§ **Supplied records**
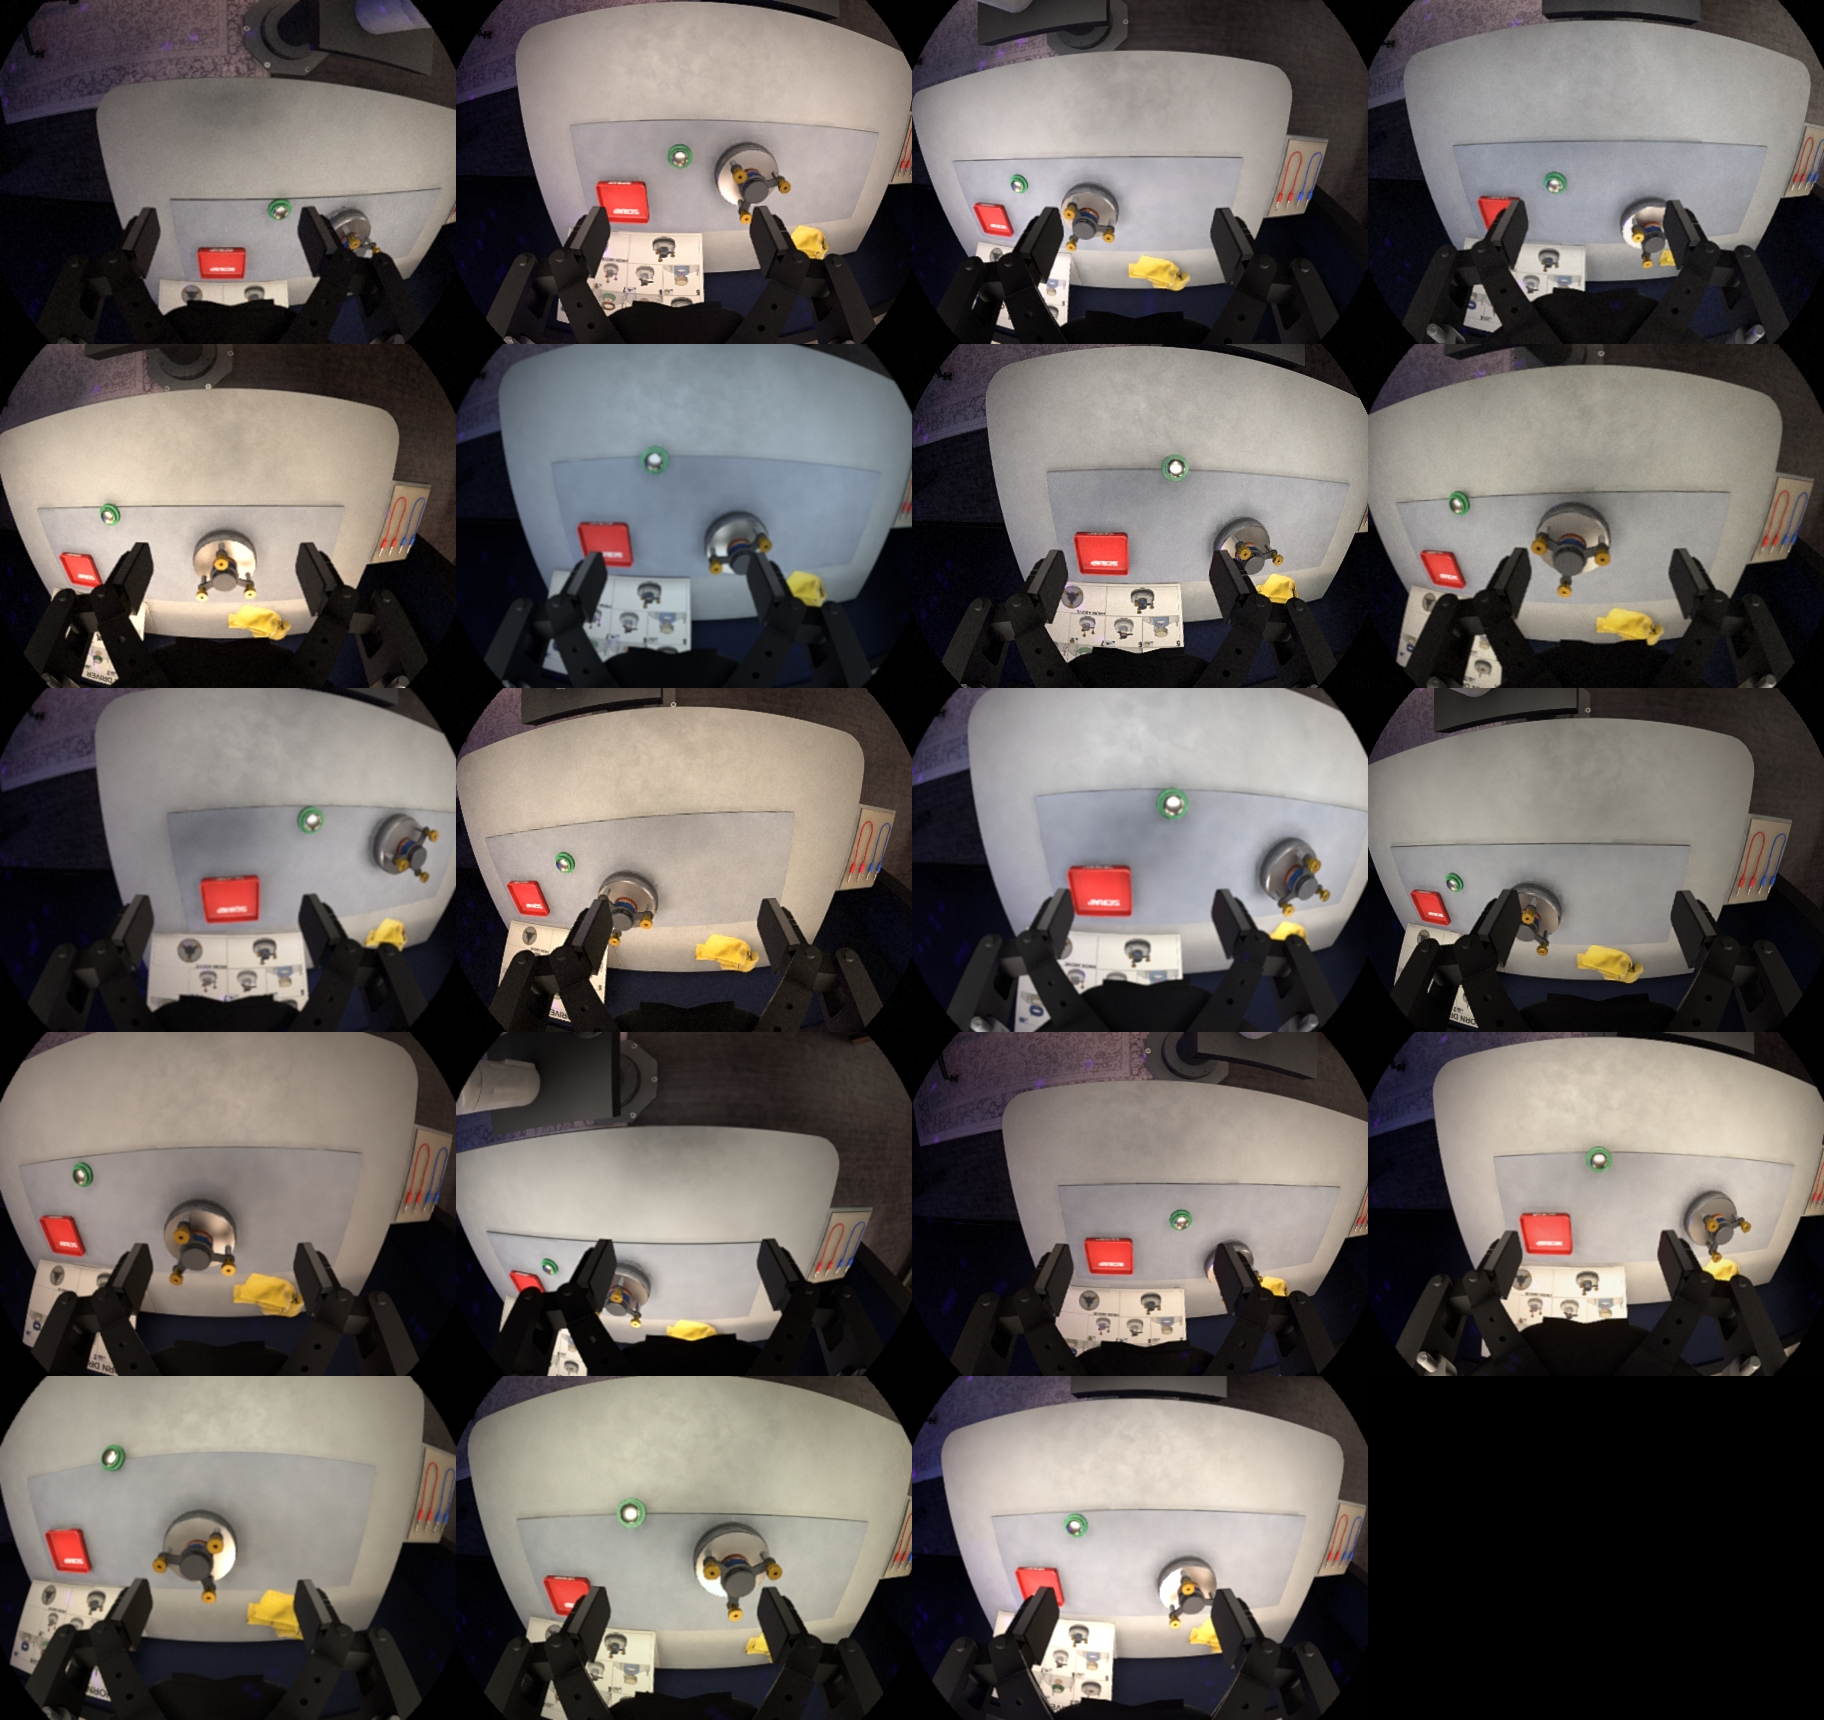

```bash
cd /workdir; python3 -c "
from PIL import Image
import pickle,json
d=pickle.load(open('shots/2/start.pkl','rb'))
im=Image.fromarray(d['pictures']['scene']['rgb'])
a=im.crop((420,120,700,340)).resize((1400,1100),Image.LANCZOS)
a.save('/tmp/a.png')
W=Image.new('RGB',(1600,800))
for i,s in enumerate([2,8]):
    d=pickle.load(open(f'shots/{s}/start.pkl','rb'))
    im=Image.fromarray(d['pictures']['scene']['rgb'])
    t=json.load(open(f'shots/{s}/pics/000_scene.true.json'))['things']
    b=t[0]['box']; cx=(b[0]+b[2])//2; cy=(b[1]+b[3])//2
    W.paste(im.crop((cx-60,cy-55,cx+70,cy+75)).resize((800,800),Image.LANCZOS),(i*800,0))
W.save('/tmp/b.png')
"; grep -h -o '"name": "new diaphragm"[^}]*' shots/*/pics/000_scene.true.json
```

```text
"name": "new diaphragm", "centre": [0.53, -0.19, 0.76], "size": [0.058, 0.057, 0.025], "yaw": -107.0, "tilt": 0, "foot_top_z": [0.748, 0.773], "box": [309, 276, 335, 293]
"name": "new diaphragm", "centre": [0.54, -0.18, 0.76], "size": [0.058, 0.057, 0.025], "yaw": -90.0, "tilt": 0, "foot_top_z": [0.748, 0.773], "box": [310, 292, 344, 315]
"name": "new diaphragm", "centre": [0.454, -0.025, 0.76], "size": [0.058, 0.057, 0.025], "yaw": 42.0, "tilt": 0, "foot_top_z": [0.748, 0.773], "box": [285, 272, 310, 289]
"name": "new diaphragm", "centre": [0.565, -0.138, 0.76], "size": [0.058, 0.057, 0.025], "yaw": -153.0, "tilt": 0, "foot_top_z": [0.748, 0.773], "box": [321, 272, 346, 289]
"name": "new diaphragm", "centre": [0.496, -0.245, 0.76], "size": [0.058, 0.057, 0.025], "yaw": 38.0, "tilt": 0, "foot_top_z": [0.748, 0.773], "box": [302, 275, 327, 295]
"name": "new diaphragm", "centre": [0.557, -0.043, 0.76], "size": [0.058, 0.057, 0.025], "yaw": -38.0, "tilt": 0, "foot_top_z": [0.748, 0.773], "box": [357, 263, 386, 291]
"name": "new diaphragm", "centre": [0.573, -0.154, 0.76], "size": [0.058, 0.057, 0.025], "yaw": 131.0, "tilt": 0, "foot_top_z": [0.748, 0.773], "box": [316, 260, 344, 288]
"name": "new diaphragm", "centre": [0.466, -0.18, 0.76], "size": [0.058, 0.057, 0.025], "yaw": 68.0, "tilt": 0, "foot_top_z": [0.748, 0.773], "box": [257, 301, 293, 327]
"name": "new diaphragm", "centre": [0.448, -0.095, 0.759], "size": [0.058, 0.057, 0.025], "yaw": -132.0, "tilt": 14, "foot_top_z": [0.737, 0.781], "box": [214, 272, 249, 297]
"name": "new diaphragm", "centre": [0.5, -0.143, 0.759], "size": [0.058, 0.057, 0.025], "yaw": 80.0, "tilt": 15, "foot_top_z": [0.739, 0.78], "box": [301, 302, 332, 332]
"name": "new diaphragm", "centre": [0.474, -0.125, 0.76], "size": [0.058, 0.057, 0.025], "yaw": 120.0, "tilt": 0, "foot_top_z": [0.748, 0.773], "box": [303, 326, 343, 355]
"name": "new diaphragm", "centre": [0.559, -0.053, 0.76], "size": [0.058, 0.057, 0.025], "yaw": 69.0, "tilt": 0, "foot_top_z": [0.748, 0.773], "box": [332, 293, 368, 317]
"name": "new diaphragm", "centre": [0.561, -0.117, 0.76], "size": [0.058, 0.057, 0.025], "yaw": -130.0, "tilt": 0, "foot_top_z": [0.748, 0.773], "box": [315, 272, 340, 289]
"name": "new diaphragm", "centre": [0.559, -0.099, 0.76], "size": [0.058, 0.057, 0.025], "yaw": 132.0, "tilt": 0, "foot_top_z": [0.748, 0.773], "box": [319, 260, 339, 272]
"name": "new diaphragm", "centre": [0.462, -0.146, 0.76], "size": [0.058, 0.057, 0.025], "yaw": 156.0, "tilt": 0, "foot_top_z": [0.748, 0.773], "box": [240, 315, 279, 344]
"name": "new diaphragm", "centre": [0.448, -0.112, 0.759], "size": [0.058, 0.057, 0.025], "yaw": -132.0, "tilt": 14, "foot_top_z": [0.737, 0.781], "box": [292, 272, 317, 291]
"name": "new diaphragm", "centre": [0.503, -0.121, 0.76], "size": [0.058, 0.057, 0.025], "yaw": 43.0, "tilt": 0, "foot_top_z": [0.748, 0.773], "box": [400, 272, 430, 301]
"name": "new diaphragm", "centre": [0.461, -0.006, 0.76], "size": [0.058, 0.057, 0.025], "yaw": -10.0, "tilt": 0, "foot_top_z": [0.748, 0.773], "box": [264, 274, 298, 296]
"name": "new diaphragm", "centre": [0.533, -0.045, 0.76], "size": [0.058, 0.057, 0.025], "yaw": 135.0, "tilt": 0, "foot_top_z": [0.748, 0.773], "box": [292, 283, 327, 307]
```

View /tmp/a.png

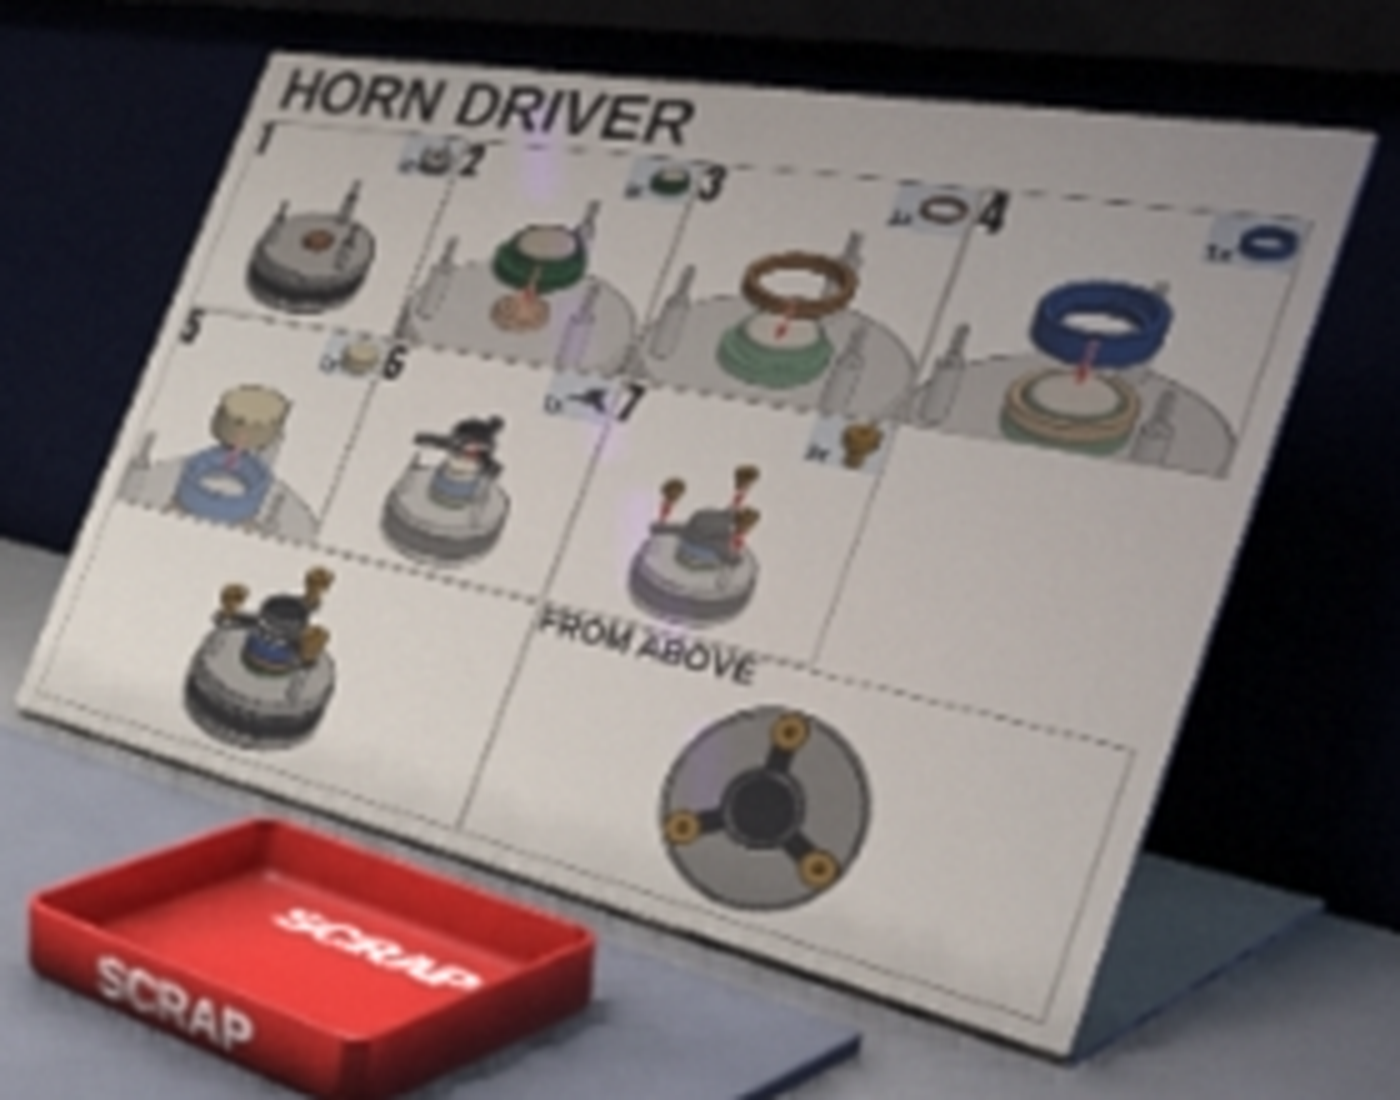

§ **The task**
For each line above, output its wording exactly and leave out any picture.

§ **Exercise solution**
```bash
cd /workdir; python3 -c "
from PIL import Image
import pickle,json
d=pickle.load(open('shots/2/start.pkl','rb'))
im=Image.fromarray(d['pictures']['scene']['rgb'])
a=im.crop((420,120,700,340)).resize((1400,1100),Image.LANCZOS)
a.save('/tmp/a.png')
W=Image.new('RGB',(1600,800))
for i,s in enumerate([2,8]):
    d=pickle.load(open(f'shots/{s}/start.pkl','rb'))
    im=Image.fromarray(d['pictures']['scene']['rgb'])
    t=json.load(open(f'shots/{s}/pics/000_scene.true.json'))['things']
    b=t[0]['box']; cx=(b[0]+b[2])//2; cy=(b[1]+b[3])//2
    W.paste(im.crop((cx-60,cy-55,cx+70,cy+75)).resize((800,800),Image.LANCZOS),(i*800,0))
W.save('/tmp/b.png')
"; grep -h -o '"name": "new diaphragm"[^}]*' shots/*/pics/000_scene.true.json
```

```text
"name": "new diaphragm", "centre": [0.53, -0.19, 0.76], "size": [0.058, 0.057, 0.025], "yaw": -107.0, "tilt": 0, "foot_top_z": [0.748, 0.773], "box": [309, 276, 335, 293]
"name": "new diaphragm", "centre": [0.54, -0.18, 0.76], "size": [0.058, 0.057, 0.025], "yaw": -90.0, "tilt": 0, "foot_top_z": [0.748, 0.773], "box": [310, 292, 344, 315]
"name": "new diaphragm", "centre": [0.454, -0.025, 0.76], "size": [0.058, 0.057, 0.025], "yaw": 42.0, "tilt": 0, "foot_top_z": [0.748, 0.773], "box": [285, 272, 310, 289]
"name": "new diaphragm", "centre": [0.565, -0.138, 0.76], "size": [0.058, 0.057, 0.025], "yaw": -153.0, "tilt": 0, "foot_top_z": [0.748, 0.773], "box": [321, 272, 346, 289]
"name": "new diaphragm", "centre": [0.496, -0.245, 0.76], "size": [0.058, 0.057, 0.025], "yaw": 38.0, "tilt": 0, "foot_top_z": [0.748, 0.773], "box": [302, 275, 327, 295]
"name": "new diaphragm", "centre": [0.557, -0.043, 0.76], "size": [0.058, 0.057, 0.025], "yaw": -38.0, "tilt": 0, "foot_top_z": [0.748, 0.773], "box": [357, 263, 386, 291]
"name": "new diaphragm", "centre": [0.573, -0.154, 0.76], "size": [0.058, 0.057, 0.025], "yaw": 131.0, "tilt": 0, "foot_top_z": [0.748, 0.773], "box": [316, 260, 344, 288]
"name": "new diaphragm", "centre": [0.466, -0.18, 0.76], "size": [0.058, 0.057, 0.025], "yaw": 68.0, "tilt": 0, "foot_top_z": [0.748, 0.773], "box": [257, 301, 293, 327]
"name": "new diaphragm", "centre": [0.448, -0.095, 0.759], "size": [0.058, 0.057, 0.025], "yaw": -132.0, "tilt": 14, "foot_top_z": [0.737, 0.781], "box": [214, 272, 249, 297]
"name": "new diaphragm", "centre": [0.5, -0.143, 0.759], "size": [0.058, 0.057, 0.025], "yaw": 80.0, "tilt": 15, "foot_top_z": [0.739, 0.78], "box": [301, 302, 332, 332]
"name": "new diaphragm", "centre": [0.474, -0.125, 0.76], "size": [0.058, 0.057, 0.025], "yaw": 120.0, "tilt": 0, "foot_top_z": [0.748, 0.773], "box": [303, 326, 343, 355]
"name": "new diaphragm", "centre": [0.559, -0.053, 0.76], "size": [0.058, 0.057, 0.025], "yaw": 69.0, "tilt": 0, "foot_top_z": [0.748, 0.773], "box": [332, 293, 368, 317]
"name": "new diaphragm", "centre": [0.561, -0.117, 0.76], "size": [0.058, 0.057, 0.025], "yaw": -130.0, "tilt": 0, "foot_top_z": [0.748, 0.773], "box": [315, 272, 340, 289]
"name": "new diaphragm", "centre": [0.559, -0.099, 0.76], "size": [0.058, 0.057, 0.025], "yaw": 132.0, "tilt": 0, "foot_top_z": [0.748, 0.773], "box": [319, 260, 339, 272]
"name": "new diaphragm", "centre": [0.462, -0.146, 0.76], "size": [0.058, 0.057, 0.025], "yaw": 156.0, "tilt": 0, "foot_top_z": [0.748, 0.773], "box": [240, 315, 279, 344]
"name": "new diaphragm", "centre": [0.448, -0.112, 0.759], "size": [0.058, 0.057, 0.025], "yaw": -132.0, "tilt": 14, "foot_top_z": [0.737, 0.781], "box": [292, 272, 317, 291]
"name": "new diaphragm", "centre": [0.503, -0.121, 0.76], "size": [0.058, 0.057, 0.025], "yaw": 43.0, "tilt": 0, "foot_top_z": [0.748, 0.773], "box": [400, 272, 430, 301]
"name": "new diaphragm", "centre": [0.461, -0.006, 0.76], "size": [0.058, 0.057, 0.025], "yaw": -10.0, "tilt": 0, "foot_top_z": [0.748, 0.773], "box": [264, 274, 298, 296]
"name": "new diaphragm", "centre": [0.533, -0.045, 0.76], "size": [0.058, 0.057, 0.025], "yaw": 135.0, "tilt": 0, "foot_top_z": [0.748, 0.773], "box": [292, 283, 327, 307]
```

View /tmp/a.png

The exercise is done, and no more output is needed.